Yet, when it becomes ones profession, others factors often come into play that are more of a consideration. Performance dynamics are something that should be more important than price to a performer, yet many performers do not understand this, and you can bet almost all clients, customers and prospects will not comprehend such at all. Mostly in consumer markets, but yes, also in some professional markets.

The worst in my opinion are Friday and Sunday gigs. They almost always have several or some problem areas - often budget (which is why they go to Fridays or Sundays) but often venue restrictions, almost always lack of communication between the client and venue, and as Christian said, not the proper type of entertainment for their event.

I've often said, a good part of our job is to properly educate the client. Also to listen to the client, as bad gigs not just happen, as stated above, you a trained entertainer can see them coming a mile away. They usually do NOT know what they want. They THINK they know, and as Christian demonstrated above, the have their own VISION in the mind, but often it is not based on reality, the proper dynamics or anything valid, but rather just an imagined scenario.

This is also why it is important to choose the market you want to serve and truly understand them, their buyers, their type of events and common problem characteristics of that market so you are prepared and control/address this or choose not to accept them.
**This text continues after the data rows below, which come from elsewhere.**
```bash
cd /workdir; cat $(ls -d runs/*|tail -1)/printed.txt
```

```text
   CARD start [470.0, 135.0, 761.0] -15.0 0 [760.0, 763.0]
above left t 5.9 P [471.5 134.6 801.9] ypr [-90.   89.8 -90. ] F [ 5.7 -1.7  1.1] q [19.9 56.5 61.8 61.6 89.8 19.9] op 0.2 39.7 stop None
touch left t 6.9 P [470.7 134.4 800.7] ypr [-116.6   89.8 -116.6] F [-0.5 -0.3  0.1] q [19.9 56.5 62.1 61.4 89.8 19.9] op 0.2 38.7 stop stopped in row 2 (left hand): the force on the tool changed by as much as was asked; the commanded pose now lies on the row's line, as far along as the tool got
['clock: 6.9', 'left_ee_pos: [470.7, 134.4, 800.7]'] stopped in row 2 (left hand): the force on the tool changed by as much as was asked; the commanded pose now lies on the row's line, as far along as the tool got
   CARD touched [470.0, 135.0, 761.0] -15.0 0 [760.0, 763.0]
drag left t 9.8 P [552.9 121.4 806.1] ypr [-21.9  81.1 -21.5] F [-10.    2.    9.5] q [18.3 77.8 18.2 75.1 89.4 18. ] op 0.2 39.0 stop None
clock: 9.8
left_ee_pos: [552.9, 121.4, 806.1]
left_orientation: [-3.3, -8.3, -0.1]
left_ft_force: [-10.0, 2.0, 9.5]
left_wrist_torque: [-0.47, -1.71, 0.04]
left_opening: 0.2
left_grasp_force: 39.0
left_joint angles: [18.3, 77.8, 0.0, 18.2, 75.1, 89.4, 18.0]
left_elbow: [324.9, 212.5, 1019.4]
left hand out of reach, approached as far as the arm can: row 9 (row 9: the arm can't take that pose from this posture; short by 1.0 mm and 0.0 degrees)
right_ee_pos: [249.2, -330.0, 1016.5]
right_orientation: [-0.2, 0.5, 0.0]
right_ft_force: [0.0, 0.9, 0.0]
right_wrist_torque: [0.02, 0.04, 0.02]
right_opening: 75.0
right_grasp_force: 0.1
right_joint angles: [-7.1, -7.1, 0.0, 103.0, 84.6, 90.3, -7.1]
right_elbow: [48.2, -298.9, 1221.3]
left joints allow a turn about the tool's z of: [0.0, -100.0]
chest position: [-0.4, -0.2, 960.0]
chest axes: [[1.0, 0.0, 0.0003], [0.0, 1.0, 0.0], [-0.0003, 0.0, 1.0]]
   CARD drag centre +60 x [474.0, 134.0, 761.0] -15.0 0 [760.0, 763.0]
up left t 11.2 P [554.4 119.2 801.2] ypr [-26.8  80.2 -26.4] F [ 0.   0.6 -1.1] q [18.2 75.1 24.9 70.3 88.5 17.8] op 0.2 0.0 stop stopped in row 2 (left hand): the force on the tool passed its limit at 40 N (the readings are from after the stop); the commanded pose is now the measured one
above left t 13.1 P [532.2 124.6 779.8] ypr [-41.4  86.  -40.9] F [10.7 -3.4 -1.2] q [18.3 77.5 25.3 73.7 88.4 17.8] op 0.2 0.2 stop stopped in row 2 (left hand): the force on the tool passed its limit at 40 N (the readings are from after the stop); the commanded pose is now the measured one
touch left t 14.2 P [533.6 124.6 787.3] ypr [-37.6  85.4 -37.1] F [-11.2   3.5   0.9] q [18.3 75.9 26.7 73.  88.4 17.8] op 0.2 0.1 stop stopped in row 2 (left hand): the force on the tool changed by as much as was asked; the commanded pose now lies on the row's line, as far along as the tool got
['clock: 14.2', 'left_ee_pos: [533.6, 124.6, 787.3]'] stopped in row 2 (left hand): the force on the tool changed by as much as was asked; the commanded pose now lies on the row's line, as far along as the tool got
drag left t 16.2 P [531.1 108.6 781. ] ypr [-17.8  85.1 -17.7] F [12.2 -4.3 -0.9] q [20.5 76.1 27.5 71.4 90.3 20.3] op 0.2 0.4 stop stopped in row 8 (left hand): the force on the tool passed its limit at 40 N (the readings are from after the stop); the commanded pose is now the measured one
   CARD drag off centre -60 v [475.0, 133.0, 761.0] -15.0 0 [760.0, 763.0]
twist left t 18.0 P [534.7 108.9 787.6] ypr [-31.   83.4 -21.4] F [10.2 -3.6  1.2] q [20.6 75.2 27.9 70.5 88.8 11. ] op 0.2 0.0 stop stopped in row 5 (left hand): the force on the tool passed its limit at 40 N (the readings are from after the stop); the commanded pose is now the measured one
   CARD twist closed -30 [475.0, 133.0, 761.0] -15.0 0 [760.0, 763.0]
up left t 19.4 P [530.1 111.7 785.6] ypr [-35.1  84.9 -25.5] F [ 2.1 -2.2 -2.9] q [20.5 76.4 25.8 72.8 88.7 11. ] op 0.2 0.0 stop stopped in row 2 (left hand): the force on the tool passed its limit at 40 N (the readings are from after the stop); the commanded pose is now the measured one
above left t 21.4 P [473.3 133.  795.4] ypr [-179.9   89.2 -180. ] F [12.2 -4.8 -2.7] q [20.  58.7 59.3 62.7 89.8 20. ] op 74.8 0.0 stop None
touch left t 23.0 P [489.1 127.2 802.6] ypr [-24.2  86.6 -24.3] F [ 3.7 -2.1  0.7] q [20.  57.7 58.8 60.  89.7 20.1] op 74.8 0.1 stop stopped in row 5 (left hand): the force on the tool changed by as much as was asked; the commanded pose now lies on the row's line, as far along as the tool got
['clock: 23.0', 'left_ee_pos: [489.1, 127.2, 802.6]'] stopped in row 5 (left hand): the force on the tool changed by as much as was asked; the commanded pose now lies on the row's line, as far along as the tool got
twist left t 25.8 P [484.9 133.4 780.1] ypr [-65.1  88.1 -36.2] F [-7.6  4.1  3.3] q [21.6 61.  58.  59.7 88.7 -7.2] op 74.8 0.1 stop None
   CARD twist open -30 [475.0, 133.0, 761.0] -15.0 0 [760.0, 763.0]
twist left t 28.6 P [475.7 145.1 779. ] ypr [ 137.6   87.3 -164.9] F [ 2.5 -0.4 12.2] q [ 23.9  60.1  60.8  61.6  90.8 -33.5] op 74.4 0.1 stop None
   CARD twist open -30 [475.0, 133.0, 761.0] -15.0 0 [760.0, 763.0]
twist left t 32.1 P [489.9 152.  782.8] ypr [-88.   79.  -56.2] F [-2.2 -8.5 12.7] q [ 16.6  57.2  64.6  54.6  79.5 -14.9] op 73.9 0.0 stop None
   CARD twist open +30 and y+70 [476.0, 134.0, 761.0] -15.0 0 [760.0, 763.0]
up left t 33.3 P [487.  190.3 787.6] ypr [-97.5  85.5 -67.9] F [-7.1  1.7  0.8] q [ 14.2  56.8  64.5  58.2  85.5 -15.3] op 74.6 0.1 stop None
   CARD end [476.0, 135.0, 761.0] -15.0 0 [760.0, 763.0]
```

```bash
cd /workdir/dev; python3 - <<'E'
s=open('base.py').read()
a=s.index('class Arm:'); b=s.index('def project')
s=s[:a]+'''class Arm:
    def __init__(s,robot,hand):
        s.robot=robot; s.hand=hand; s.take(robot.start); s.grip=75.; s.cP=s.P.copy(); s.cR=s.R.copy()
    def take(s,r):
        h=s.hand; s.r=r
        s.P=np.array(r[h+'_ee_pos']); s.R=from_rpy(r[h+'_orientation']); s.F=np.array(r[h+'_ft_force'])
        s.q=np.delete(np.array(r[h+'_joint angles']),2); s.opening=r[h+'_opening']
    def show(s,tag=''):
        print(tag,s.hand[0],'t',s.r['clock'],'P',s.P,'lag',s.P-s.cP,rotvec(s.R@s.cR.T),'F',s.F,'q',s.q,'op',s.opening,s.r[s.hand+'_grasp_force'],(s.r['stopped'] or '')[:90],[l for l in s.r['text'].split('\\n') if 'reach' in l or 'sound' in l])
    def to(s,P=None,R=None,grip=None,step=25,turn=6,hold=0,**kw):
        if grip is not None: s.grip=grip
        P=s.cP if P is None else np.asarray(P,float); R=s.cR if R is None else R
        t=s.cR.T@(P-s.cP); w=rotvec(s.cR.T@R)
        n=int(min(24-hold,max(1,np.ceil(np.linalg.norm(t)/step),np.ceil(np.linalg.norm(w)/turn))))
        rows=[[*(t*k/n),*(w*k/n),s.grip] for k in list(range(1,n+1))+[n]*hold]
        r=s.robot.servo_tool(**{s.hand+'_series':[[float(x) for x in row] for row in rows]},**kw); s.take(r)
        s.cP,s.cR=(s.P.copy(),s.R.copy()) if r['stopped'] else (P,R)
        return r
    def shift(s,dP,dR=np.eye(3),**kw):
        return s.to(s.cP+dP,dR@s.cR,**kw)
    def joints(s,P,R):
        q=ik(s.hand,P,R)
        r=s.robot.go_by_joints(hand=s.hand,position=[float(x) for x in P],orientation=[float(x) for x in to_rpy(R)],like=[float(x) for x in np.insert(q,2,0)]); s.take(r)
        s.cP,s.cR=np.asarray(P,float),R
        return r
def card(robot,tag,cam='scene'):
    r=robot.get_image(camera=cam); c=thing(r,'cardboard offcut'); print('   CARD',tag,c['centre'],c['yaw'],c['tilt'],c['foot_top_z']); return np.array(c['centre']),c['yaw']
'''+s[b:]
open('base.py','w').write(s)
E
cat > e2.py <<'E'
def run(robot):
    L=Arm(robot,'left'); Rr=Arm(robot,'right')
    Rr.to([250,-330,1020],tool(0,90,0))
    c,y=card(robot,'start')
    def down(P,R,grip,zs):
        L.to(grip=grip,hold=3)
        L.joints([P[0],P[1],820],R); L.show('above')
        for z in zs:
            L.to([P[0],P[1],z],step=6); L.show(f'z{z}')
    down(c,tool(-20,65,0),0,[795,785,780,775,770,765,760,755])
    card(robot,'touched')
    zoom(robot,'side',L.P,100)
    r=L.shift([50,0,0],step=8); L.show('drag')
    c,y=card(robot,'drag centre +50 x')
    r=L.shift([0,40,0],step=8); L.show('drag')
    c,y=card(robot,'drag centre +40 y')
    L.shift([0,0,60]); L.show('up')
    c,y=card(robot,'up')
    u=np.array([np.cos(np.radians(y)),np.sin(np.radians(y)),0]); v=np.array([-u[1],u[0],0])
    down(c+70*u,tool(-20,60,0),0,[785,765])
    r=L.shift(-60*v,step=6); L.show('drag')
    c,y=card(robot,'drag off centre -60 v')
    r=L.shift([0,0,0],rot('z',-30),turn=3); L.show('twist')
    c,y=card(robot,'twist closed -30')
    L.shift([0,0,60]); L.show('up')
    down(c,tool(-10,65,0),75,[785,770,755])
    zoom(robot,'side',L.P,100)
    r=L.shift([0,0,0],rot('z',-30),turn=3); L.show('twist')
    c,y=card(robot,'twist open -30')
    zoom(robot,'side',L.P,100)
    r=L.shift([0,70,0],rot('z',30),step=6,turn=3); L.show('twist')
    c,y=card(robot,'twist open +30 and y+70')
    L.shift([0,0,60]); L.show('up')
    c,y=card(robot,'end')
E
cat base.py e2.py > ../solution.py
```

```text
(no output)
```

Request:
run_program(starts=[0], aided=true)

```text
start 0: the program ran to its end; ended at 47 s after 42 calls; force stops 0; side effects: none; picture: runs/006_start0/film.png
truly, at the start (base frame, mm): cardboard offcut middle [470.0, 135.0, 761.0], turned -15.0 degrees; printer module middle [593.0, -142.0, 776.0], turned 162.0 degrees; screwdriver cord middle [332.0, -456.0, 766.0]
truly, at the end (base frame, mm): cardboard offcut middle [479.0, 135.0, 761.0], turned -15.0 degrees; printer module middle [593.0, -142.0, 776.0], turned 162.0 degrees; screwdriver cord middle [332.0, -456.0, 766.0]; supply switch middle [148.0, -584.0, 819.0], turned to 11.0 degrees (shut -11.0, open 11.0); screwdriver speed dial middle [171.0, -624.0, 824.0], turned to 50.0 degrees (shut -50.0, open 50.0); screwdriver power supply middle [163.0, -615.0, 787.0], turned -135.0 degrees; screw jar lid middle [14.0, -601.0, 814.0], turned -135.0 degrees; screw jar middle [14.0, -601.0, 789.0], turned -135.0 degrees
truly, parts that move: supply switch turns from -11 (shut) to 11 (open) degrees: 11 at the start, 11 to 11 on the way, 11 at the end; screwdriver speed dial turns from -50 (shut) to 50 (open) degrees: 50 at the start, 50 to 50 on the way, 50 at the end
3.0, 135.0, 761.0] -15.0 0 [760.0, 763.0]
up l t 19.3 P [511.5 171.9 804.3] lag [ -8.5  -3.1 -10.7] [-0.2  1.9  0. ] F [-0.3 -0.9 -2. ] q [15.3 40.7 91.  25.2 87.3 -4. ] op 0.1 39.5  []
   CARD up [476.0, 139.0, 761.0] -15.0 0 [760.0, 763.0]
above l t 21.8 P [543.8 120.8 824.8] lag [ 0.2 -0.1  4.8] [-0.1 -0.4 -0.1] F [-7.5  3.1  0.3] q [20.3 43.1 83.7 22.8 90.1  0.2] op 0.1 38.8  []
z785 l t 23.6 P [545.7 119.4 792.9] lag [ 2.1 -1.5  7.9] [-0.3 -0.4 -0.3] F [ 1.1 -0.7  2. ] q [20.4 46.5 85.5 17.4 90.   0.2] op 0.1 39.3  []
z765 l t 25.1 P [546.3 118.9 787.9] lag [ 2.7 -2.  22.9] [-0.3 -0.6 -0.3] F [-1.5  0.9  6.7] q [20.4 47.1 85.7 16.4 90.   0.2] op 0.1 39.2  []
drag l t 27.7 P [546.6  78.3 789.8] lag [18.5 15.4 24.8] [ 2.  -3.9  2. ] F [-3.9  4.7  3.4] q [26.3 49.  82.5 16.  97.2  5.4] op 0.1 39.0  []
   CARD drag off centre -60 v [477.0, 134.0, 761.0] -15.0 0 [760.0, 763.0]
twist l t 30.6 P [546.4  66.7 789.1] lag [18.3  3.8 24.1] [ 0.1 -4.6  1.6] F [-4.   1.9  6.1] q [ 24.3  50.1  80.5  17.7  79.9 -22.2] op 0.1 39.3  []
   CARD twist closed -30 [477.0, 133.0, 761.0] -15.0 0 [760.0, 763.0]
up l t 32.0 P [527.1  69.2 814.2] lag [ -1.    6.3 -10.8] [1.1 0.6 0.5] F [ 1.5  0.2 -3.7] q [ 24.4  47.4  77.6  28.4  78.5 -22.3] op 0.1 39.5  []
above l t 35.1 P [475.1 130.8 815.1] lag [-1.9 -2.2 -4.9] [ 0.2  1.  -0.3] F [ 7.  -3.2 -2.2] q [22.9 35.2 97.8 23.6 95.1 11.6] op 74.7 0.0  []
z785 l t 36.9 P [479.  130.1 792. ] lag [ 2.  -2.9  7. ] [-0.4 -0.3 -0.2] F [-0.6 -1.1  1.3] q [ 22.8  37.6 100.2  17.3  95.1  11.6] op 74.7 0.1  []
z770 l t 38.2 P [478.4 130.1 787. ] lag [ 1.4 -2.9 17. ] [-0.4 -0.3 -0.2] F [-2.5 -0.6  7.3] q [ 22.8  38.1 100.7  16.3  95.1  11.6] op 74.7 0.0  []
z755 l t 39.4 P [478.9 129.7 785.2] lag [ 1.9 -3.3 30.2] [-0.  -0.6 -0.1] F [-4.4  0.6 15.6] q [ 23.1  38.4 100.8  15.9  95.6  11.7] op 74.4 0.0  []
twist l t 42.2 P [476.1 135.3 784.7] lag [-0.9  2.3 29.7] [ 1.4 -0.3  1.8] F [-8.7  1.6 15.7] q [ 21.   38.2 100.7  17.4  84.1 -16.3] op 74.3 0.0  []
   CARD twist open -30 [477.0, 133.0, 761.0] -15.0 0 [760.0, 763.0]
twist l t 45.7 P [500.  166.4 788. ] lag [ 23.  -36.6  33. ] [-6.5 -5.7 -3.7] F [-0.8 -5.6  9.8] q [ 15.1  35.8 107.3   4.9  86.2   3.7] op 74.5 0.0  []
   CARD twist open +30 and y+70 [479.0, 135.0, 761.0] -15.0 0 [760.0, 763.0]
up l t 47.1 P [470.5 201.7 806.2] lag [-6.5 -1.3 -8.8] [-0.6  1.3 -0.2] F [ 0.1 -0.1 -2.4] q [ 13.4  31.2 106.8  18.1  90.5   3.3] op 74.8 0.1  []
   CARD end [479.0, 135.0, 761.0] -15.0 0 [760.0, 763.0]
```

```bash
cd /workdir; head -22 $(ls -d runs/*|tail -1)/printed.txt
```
There is a 5 point criteria I suggest to performers to properly assess an inquiry. If it doesn't meet it, you know you are taking your chances, may not be the best fit for the event, and if you still choose to accept the gig it is almost always for money. That is something we each have to live with.

So many entertainers are not honest with themselves. Instead of being honest and saying "I really am not right for your event" they'd rather "try to find a way to pull it off" for the money, which usually only fares mediocre at best for both the performer and the client.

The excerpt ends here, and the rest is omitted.